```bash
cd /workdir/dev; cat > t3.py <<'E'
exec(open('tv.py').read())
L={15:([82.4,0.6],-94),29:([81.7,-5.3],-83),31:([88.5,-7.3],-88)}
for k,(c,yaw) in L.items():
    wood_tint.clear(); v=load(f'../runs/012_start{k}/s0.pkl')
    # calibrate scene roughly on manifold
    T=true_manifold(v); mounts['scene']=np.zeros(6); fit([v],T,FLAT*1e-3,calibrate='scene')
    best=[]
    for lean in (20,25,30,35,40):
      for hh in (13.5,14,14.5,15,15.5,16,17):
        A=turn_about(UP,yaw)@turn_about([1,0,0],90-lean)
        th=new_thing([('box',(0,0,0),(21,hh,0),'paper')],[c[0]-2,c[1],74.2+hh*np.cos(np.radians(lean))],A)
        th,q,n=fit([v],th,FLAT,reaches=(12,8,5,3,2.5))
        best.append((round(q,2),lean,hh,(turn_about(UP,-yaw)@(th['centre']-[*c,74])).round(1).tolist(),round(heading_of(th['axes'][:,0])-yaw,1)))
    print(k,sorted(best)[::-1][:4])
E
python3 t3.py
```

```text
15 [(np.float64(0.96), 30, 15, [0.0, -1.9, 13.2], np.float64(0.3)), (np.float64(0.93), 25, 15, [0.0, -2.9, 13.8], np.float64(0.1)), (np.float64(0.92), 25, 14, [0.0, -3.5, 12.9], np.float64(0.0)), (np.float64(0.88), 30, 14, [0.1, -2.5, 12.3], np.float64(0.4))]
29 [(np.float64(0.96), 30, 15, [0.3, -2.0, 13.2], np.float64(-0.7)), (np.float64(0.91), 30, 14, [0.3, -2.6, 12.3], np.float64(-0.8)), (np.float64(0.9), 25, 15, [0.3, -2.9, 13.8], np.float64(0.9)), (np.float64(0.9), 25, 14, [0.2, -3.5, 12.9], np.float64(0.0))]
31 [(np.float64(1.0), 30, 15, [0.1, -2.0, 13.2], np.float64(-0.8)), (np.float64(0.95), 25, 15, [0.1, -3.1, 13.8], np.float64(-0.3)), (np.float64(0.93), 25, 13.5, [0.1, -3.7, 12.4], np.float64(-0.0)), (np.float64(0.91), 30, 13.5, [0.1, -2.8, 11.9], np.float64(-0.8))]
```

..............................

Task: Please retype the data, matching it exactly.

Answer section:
```bash
cd /workdir/dev; cat > t3.py <<'E'
exec(open('tv.py').read())
L={15:([82.4,0.6],-94),29:([81.7,-5.3],-83),31:([88.5,-7.3],-88)}
for k,(c,yaw) in L.items():
    wood_tint.clear(); v=load(f'../runs/012_start{k}/s0.pkl')
    # calibrate scene roughly on manifold
    T=true_manifold(v); mounts['scene']=np.zeros(6); fit([v],T,FLAT*1e-3,calibrate='scene')
    best=[]
    for lean in (20,25,30,35,40):
      for hh in (13.5,14,14.5,15,15.5,16,17):
        A=turn_about(UP,yaw)@turn_about([1,0,0],90-lean)
        th=new_thing([('box',(0,0,0),(21,hh,0),'paper')],[c[0]-2,c[1],74.2+hh*np.cos(np.radians(lean))],A)
        th,q,n=fit([v],th,FLAT,reaches=(12,8,5,3,2.5))
        best.append((round(q,2),lean,hh,(turn_about(UP,-yaw)@(th['centre']-[*c,74])).round(1).tolist(),round(heading_of(th['axes'][:,0])-yaw,1)))
    print(k,sorted(best)[::-1][:4])
E
python3 t3.py
```

```text
15 [(np.float64(0.96), 30, 15, [0.0, -1.9, 13.2], np.float64(0.3)), (np.float64(0.93), 25, 15, [0.0, -2.9, 13.8], np.float64(0.1)), (np.float64(0.92), 25, 14, [0.0, -3.5, 12.9], np.float64(0.0)), (np.float64(0.88), 30, 14, [0.1, -2.5, 12.3], np.float64(0.4))]
29 [(np.float64(0.96), 30, 15, [0.3, -2.0, 13.2], np.float64(-0.7)), (np.float64(0.91), 30, 14, [0.3, -2.6, 12.3], np.float64(-0.8)), (np.float64(0.9), 25, 15, [0.3, -2.9, 13.8], np.float64(0.9)), (np.float64(0.9), 25, 14, [0.2, -3.5, 12.9], np.float64(0.0))]
31 [(np.float64(1.0), 30, 15, [0.1, -2.0, 13.2], np.float64(-0.8)), (np.float64(0.95), 25, 15, [0.1, -3.1, 13.8], np.float64(-0.3)), (np.float64(0.93), 25, 13.5, [0.1, -3.7, 12.4], np.float64(-0.0)), (np.float64(0.91), 30, 13.5, [0.1, -2.8, 11.9], np.float64(-0.8))]
```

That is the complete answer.